A generalizable model will work well with unseen (new) data. Its algorithm can accommodate various patient subgroups and diversity across many variables (e.g., variations in data quality, devices, patient demographics).
“There is a wide gap between interesting papers about [AI] technology and evidence that technology reduces blindness,” cautioned Dr. Campbell cautioned. “It may solve some really important clinical problems, but can also worsen disparities and fail to work in relevant subgroups.”
Considerations for Small Data Regimes in AI
By definition, data is frequently limited for rare diseases, which creates challenges and calls for many considerations when implementing an AI model.

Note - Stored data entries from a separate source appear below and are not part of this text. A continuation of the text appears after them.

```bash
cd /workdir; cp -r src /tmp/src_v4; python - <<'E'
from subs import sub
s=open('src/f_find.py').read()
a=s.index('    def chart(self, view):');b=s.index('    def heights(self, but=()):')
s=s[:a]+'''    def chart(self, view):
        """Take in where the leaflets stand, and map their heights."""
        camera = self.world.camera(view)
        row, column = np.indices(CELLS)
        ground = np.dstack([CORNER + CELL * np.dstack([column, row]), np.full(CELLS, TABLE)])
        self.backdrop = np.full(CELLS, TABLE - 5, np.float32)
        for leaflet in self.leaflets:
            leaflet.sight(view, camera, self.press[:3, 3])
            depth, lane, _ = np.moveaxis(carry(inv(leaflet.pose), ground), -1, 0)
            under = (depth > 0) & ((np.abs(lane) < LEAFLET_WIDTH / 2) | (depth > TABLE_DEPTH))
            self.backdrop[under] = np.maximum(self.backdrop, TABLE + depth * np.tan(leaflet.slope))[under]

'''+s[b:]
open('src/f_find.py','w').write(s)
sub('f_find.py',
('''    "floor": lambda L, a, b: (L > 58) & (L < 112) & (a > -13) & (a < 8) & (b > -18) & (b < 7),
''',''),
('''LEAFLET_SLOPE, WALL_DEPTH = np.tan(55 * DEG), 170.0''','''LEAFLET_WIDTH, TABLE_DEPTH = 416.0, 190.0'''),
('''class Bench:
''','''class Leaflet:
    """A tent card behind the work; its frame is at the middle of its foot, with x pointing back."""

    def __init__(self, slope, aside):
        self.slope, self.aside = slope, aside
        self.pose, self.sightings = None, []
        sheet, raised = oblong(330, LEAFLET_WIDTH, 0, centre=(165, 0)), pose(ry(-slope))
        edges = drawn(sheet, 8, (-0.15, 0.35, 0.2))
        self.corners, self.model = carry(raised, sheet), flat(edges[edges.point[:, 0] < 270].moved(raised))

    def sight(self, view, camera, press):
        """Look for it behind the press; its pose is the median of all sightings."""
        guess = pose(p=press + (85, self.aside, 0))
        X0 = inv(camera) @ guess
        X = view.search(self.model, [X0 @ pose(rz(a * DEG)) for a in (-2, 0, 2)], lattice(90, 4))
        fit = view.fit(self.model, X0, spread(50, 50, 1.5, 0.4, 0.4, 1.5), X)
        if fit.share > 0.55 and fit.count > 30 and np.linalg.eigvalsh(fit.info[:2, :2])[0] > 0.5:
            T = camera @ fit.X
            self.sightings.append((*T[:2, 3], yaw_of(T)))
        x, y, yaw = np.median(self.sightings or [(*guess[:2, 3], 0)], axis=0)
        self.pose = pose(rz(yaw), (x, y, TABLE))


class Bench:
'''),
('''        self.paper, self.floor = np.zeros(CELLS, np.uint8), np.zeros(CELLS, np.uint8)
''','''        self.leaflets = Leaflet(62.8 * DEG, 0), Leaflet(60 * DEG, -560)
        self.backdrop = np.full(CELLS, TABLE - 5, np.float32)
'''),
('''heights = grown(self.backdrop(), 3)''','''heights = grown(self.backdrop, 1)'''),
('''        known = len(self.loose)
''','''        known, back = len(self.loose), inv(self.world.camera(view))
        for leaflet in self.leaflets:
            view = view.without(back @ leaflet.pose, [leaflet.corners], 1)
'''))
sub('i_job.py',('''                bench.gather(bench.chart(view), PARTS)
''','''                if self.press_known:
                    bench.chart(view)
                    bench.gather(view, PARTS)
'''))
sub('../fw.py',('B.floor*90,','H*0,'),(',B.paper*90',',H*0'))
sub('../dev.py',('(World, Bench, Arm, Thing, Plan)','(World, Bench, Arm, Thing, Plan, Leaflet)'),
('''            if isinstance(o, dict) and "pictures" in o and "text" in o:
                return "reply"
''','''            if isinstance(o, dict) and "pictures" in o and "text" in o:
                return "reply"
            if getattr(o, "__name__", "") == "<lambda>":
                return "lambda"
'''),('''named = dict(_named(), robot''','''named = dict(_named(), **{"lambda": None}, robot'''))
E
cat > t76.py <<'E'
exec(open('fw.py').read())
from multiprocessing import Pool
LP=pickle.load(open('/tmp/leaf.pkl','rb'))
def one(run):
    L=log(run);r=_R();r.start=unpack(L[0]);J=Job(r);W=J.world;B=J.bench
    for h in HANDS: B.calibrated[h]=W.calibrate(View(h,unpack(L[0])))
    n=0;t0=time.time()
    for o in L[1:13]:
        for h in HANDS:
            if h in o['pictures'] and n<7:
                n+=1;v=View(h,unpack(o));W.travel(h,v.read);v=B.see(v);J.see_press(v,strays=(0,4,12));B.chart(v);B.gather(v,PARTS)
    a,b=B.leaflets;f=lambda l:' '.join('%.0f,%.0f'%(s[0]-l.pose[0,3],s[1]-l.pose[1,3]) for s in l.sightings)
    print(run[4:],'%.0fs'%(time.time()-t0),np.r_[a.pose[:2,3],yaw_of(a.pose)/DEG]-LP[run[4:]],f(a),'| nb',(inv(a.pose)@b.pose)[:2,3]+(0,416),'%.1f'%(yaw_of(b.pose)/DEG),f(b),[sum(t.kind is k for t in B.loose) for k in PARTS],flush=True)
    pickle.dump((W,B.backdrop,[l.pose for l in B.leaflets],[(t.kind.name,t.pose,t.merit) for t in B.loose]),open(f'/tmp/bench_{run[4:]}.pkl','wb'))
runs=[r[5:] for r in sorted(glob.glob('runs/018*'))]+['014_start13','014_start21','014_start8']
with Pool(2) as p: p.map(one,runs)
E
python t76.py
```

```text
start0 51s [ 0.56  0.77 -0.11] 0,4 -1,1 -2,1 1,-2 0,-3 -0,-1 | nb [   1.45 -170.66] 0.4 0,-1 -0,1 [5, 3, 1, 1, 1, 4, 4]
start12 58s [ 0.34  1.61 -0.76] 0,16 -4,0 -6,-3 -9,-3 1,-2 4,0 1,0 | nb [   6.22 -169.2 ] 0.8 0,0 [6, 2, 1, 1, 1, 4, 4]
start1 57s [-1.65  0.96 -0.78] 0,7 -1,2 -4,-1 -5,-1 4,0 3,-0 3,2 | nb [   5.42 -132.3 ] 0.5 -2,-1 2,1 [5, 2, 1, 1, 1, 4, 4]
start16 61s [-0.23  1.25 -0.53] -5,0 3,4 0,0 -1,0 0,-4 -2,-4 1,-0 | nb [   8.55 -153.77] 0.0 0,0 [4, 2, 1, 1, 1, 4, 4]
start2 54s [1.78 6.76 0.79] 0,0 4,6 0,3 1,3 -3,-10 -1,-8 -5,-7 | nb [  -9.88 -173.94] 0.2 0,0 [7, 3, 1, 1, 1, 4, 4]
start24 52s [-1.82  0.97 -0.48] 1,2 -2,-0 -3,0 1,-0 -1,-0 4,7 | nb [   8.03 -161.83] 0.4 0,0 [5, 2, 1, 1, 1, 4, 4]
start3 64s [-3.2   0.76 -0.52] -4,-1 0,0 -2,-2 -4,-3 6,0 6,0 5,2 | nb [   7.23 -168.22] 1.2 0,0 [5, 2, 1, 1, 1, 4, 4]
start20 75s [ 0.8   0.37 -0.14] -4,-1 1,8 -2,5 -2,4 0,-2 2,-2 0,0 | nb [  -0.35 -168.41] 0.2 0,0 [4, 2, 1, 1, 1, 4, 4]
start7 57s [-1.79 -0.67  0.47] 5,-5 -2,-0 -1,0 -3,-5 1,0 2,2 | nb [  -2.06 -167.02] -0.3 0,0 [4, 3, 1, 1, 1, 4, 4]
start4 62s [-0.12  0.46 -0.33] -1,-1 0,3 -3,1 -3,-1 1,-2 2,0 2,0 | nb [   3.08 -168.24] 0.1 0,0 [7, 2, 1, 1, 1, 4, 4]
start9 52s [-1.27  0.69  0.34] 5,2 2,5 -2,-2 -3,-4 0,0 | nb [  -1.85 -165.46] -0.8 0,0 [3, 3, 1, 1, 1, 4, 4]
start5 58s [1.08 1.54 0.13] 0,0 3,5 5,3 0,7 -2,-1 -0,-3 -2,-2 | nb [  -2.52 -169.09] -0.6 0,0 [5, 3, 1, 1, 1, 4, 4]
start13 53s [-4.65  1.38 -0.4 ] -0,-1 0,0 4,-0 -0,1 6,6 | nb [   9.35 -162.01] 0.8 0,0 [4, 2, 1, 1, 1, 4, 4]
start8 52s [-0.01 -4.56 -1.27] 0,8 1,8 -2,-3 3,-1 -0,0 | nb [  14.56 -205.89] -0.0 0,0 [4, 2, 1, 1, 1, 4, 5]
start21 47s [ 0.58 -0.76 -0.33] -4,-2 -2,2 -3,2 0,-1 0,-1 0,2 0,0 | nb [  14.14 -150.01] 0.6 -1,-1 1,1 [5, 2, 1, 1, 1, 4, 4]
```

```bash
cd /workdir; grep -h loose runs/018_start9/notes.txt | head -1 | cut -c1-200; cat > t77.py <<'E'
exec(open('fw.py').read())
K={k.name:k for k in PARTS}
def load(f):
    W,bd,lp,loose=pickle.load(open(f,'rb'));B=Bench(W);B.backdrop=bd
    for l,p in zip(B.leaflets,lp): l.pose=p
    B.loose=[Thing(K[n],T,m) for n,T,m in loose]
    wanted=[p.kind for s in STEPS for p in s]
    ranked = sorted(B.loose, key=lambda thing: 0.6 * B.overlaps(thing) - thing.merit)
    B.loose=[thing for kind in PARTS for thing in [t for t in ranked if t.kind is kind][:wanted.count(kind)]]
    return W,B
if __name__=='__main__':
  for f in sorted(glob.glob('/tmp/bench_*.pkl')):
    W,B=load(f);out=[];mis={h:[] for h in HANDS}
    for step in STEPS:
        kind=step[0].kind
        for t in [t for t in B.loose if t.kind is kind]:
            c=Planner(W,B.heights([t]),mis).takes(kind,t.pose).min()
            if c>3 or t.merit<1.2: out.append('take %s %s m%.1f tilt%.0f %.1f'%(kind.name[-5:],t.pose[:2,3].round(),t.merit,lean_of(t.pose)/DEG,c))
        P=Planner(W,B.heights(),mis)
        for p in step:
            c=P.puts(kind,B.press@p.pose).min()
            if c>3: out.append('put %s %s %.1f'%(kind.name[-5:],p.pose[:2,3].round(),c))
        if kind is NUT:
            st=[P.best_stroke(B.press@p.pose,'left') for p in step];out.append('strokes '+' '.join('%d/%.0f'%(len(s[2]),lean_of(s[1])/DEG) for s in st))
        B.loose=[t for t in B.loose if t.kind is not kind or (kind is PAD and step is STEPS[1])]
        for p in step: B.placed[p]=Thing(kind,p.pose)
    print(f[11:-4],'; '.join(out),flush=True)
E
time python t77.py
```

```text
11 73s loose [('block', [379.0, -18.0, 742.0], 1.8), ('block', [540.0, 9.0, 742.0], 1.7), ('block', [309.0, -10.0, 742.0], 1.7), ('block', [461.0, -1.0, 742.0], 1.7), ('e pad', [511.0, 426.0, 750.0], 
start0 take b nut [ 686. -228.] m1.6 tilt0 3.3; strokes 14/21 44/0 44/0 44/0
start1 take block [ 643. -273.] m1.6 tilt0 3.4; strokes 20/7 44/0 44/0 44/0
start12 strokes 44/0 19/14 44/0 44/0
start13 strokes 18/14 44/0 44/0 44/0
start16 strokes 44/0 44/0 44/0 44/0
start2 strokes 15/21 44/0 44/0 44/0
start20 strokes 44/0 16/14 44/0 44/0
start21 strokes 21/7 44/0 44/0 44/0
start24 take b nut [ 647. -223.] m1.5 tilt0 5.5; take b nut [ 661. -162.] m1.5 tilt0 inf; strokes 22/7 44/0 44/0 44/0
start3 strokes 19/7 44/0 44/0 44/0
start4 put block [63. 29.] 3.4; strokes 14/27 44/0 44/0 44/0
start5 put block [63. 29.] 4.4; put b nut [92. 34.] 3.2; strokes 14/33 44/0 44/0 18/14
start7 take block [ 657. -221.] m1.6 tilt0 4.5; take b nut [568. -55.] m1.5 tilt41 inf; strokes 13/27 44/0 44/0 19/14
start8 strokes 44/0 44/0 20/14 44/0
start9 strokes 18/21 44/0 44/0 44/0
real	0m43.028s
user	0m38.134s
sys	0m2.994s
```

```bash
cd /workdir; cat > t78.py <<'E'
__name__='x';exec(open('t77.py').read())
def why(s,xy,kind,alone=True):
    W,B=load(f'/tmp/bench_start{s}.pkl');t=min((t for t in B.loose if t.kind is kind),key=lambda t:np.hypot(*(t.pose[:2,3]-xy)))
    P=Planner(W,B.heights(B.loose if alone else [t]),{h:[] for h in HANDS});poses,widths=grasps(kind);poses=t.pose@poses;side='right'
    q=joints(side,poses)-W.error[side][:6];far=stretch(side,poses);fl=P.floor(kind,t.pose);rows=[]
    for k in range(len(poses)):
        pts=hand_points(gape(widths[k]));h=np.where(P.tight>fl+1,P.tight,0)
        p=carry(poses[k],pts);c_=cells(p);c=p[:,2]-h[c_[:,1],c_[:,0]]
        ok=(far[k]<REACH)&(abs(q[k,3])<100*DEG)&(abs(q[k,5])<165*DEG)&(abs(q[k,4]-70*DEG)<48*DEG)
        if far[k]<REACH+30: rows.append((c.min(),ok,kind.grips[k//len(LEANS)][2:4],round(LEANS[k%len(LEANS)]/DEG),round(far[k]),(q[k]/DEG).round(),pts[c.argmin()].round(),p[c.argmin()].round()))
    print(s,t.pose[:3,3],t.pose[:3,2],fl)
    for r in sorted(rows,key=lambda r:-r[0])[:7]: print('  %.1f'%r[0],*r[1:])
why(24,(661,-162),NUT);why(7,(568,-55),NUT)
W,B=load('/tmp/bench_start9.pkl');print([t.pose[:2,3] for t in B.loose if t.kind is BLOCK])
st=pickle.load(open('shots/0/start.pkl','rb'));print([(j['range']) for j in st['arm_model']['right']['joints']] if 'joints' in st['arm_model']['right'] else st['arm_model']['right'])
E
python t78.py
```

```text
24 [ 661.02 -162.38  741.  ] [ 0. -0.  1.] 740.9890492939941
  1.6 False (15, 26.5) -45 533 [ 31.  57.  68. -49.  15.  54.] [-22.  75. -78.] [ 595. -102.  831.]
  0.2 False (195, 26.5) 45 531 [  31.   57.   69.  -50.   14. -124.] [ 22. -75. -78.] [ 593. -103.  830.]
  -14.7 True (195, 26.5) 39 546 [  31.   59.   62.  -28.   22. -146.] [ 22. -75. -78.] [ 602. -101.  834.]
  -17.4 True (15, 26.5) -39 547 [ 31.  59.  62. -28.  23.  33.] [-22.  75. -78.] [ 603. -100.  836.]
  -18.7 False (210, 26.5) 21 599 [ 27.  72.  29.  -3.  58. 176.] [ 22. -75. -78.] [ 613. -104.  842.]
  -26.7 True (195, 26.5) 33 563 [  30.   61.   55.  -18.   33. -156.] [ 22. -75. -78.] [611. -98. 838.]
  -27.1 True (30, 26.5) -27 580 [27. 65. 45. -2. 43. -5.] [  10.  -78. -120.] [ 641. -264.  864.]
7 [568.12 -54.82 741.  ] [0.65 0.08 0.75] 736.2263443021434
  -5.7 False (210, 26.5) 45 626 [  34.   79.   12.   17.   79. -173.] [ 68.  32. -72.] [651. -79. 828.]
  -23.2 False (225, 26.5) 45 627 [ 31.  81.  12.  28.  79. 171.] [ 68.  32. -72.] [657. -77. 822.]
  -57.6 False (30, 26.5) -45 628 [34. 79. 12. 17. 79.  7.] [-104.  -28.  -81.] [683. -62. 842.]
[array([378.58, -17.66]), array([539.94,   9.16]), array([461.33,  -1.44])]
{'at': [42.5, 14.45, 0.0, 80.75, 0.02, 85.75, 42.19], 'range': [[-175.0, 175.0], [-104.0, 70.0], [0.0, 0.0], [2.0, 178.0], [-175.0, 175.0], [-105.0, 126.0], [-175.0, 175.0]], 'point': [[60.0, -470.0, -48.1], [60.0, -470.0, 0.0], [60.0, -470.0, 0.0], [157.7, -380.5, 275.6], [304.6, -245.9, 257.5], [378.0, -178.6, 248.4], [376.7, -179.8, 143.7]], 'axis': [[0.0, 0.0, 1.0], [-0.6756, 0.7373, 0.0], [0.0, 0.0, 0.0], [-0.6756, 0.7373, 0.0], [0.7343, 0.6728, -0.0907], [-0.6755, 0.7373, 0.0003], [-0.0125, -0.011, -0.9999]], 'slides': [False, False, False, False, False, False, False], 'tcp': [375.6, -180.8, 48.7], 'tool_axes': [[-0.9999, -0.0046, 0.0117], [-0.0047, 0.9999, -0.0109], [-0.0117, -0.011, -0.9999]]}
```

Nikolas Pontikis, PhD, a senior research fellow at the University College London Institute London, said that data sharing and aggregation are crucial for training AI models of rare disease. Federated learning — using multiple source data sets from multiple locations — is an option for access to more data.
Dr. Pontikis also reviewed the pros and cons of different data sources. For example, clinical trial data may be optimal — it is usually clean and well-labeled — but it might not represent real-world data. Curated (retrospective) data is lower quality than clinical; it often needs cleaning and labeling. Real world data is usually low quality, but can be made generalizable.
A technique known as semi-supervised learning — training the model to label unlabeled data — can reduce the human labor needed for labeling data.
Dr. Pontikis noted that data from rare disease often identifies patients. Therefore, patients should provide consent and/or privacy preserving approaches should be implemented.
While the workshop revealed exciting opportunities for implementing AI in the rare retinal disease space, more work needs to be done.
In his closing comments, Dr. Lee said, “These techniques are incredibly powerful and show great promise, but at the same time, quite honestly, there is a fair amount of work in diseases that are common, and when we try to push the envelope and make them work in rare diseases, we’re at the bleeding edge of what’s available computationally today.”